Seen, Soothed and Safe- dealing with big emotions like sadness
Someone during a recent session Maria (not her real name) explained how sad she was feeling about the break-up of a friendship. “Oh well, I keep telling myself- there is nothing I can do.”
This seemed to be mindful in some way- not getting into the story. She reflected that another friend was also feeling sad about lack of work and wasn’t going to go to a birthday party they'd both been invited to. Instead she was going for a walk with her sadness on the beach. Maria meanwhile, was going to the party as this was just what was needed….
When big emotions come, they are our children. They pull at our shirt sleeves and ask to be seen. When we turn away from them, escaping into TV, internet, a glass of wine they may go- only to return later.
The kindness here is recognise the emotion- which is stressful to have, and turn towards it. Because of how painful emotions can feel, we try to escape them. But in reality we drag the pain on into all our moments. Turning towards it instead allows the emotion to be freed sooner.

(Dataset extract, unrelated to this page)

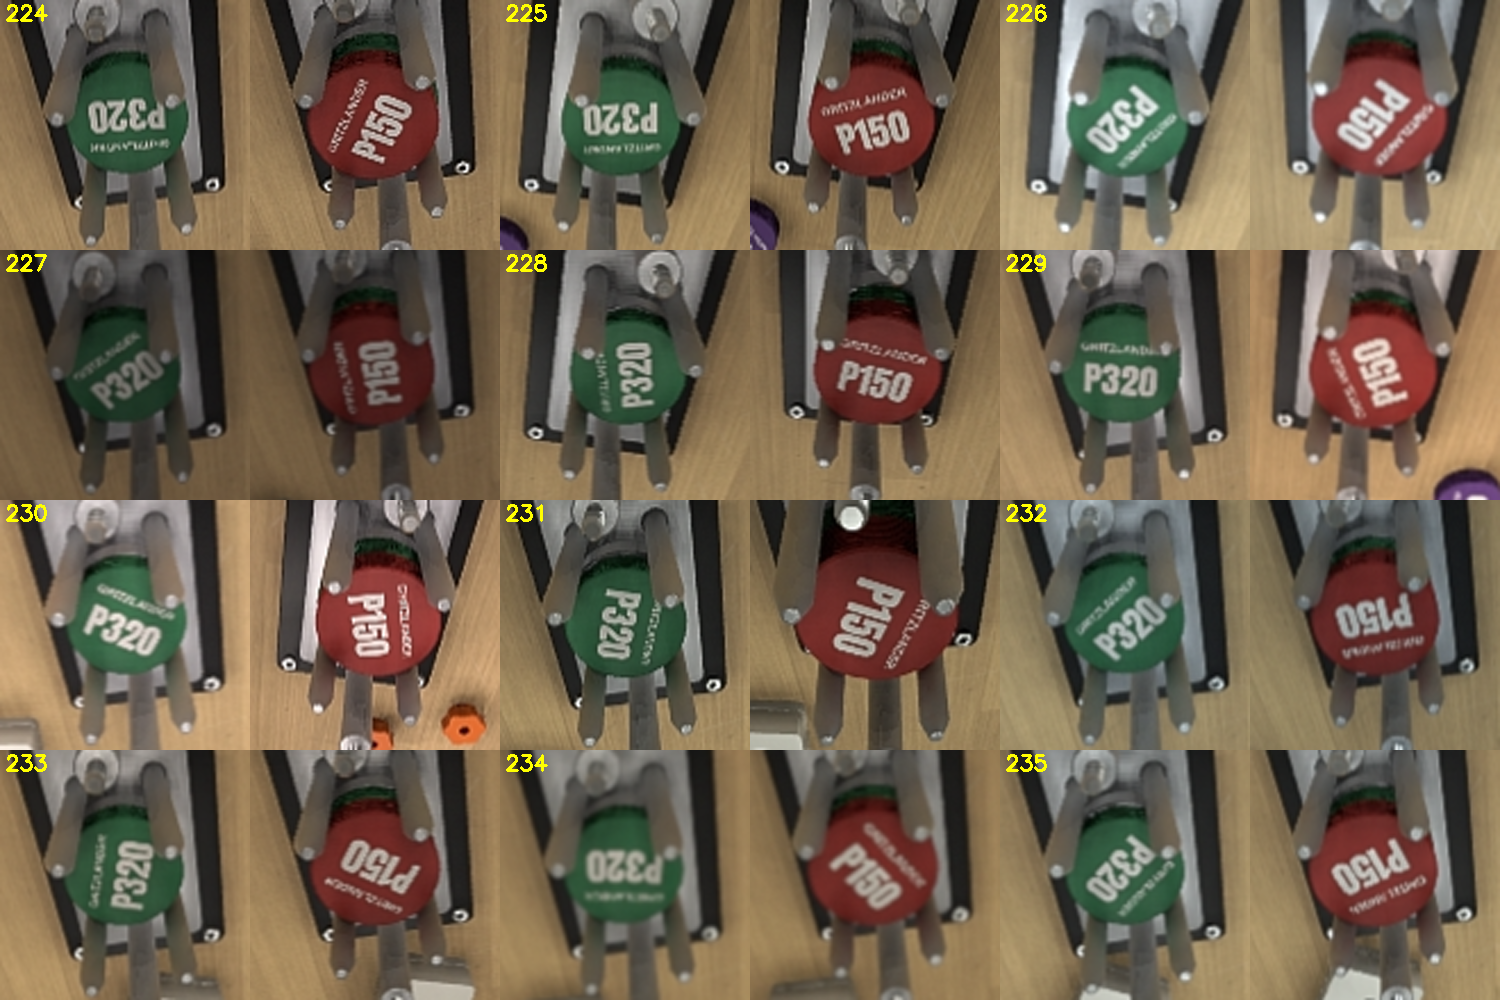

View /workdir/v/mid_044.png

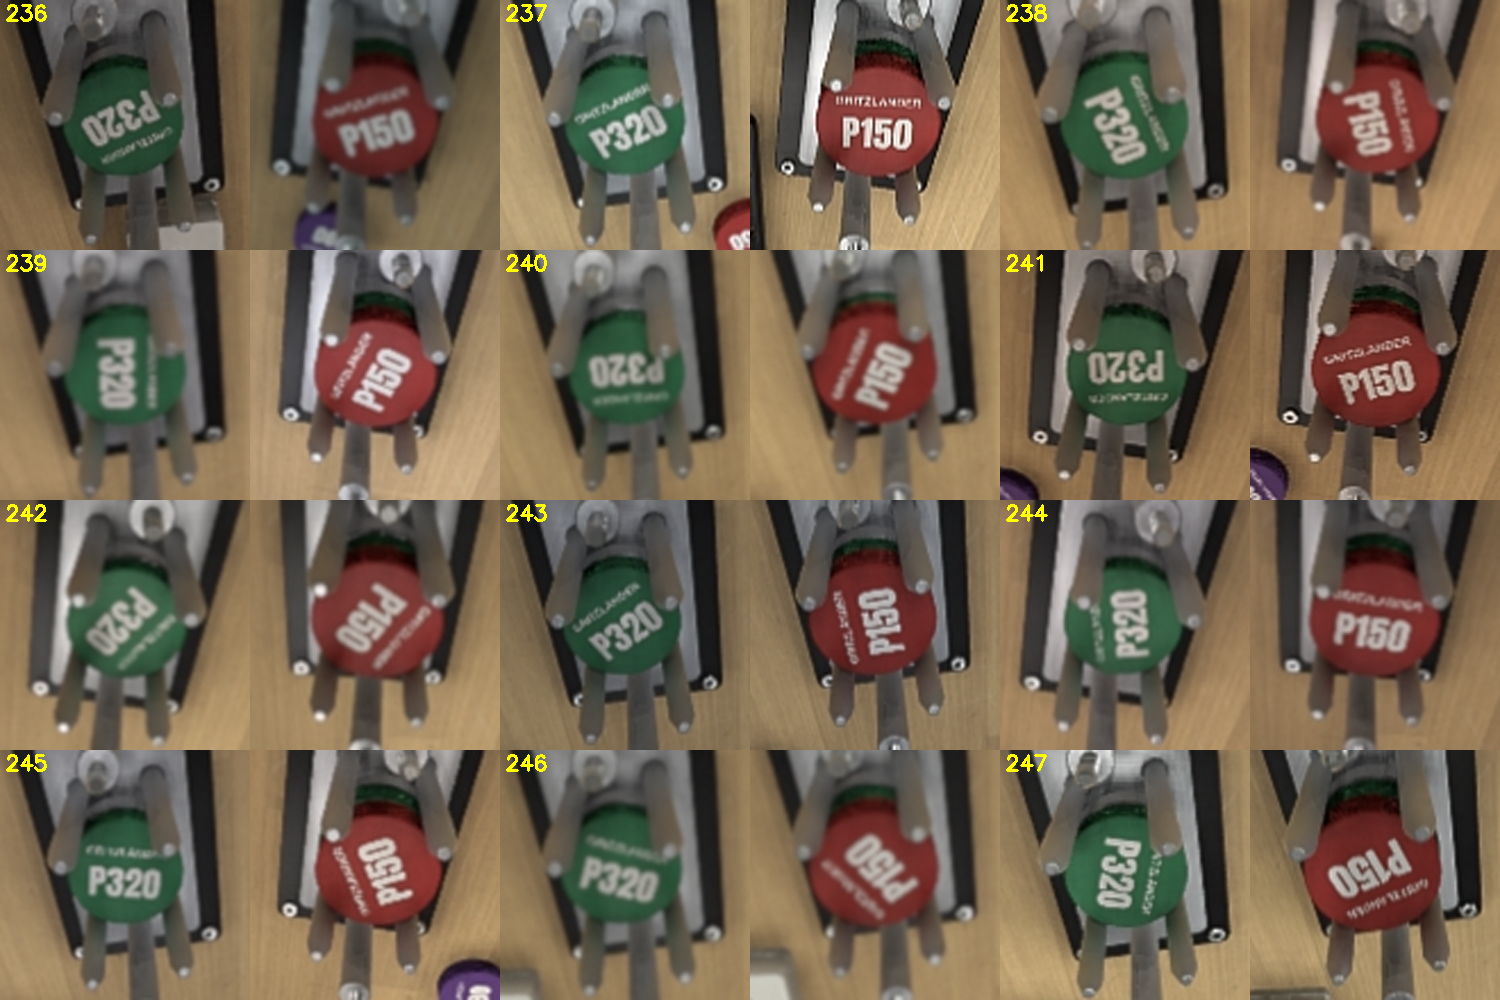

So don’t stay with the content of the story that drives it, but instead, perhaps with hand on the heart area, allow it to be. Listen in and get close. Name it- “this is sadness” or “sadness is here”. In this way we are recognising the emotion- but note it’s not “I am sad”. What we are doing is starting to see it is a passing feeling that we can observe. Keep exploring; are there other feelings here too? Get closer- is there disappointment, fear, anger too? Perhaps shame, feelings of isolation, of being unwanted...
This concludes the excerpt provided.